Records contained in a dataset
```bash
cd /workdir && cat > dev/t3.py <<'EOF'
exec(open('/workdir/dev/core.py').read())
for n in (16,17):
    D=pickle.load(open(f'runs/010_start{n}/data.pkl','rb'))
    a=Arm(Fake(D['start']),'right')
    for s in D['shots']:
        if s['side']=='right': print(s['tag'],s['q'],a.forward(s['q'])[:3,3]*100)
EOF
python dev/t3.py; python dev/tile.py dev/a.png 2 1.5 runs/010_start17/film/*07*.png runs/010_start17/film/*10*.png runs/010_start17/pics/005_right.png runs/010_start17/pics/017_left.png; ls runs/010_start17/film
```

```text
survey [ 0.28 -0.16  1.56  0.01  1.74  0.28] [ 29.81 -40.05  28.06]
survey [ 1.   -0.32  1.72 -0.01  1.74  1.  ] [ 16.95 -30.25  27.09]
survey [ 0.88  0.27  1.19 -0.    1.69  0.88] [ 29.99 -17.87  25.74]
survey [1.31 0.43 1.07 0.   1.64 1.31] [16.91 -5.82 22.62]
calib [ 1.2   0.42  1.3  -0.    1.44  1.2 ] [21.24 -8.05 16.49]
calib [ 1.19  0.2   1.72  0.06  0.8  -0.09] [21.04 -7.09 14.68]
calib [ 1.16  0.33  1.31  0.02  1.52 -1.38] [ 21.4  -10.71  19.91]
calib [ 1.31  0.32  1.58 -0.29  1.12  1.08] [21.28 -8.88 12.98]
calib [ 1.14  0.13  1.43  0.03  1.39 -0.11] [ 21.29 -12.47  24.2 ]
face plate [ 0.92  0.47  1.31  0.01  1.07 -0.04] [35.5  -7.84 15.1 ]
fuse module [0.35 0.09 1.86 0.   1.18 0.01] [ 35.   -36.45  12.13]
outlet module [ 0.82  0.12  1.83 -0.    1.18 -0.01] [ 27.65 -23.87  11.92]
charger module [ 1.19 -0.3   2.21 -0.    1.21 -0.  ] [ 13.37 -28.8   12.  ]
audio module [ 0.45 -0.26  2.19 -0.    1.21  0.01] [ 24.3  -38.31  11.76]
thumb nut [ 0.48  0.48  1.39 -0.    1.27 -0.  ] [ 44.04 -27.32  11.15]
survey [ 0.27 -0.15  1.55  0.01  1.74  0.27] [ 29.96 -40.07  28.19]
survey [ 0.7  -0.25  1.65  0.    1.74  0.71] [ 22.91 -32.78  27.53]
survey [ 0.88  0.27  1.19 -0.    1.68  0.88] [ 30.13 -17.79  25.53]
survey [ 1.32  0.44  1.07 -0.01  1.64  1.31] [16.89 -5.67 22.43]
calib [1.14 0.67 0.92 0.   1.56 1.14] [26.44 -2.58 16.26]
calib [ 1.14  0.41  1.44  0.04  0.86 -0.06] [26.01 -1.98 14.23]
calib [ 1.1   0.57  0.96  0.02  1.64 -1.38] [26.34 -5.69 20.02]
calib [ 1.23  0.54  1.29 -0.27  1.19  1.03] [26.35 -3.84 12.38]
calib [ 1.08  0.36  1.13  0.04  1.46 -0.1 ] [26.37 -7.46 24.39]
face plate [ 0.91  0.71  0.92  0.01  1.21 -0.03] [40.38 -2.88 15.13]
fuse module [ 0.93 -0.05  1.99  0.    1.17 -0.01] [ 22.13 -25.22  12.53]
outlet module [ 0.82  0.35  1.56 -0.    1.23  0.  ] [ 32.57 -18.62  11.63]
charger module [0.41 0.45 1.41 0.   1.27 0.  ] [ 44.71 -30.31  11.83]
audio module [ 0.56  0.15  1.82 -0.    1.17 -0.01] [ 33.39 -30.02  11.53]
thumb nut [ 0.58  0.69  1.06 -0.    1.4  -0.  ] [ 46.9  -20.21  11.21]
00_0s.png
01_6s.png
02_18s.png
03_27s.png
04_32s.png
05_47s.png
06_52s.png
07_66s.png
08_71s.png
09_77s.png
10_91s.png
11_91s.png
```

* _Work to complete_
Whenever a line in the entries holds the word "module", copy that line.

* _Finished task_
fuse module [0.35 0.09 1.86 0.   1.18 0.01] [ 35.   -36.45  12.13]
outlet module [ 0.82  0.12  1.83 -0.    1.18 -0.01] [ 27.65 -23.87  11.92]
charger module [ 1.19 -0.3   2.21 -0.    1.21 -0.  ] [ 13.37 -28.8   12.  ]
audio module [ 0.45 -0.26  2.19 -0.    1.21  0.01] [ 24.3  -38.31  11.76]
fuse module [ 0.93 -0.05  1.99  0.    1.17 -0.01] [ 22.13 -25.22  12.53]
outlet module [ 0.82  0.35  1.56 -0.    1.23  0.  ] [ 32.57 -18.62  11.63]
charger module [0.41 0.45 1.41 0.   1.27 0.  ] [ 44.71 -30.31  11.83]
audio module [ 0.56  0.15  1.82 -0.    1.17 -0.01] [ 33.39 -30.02  11.53]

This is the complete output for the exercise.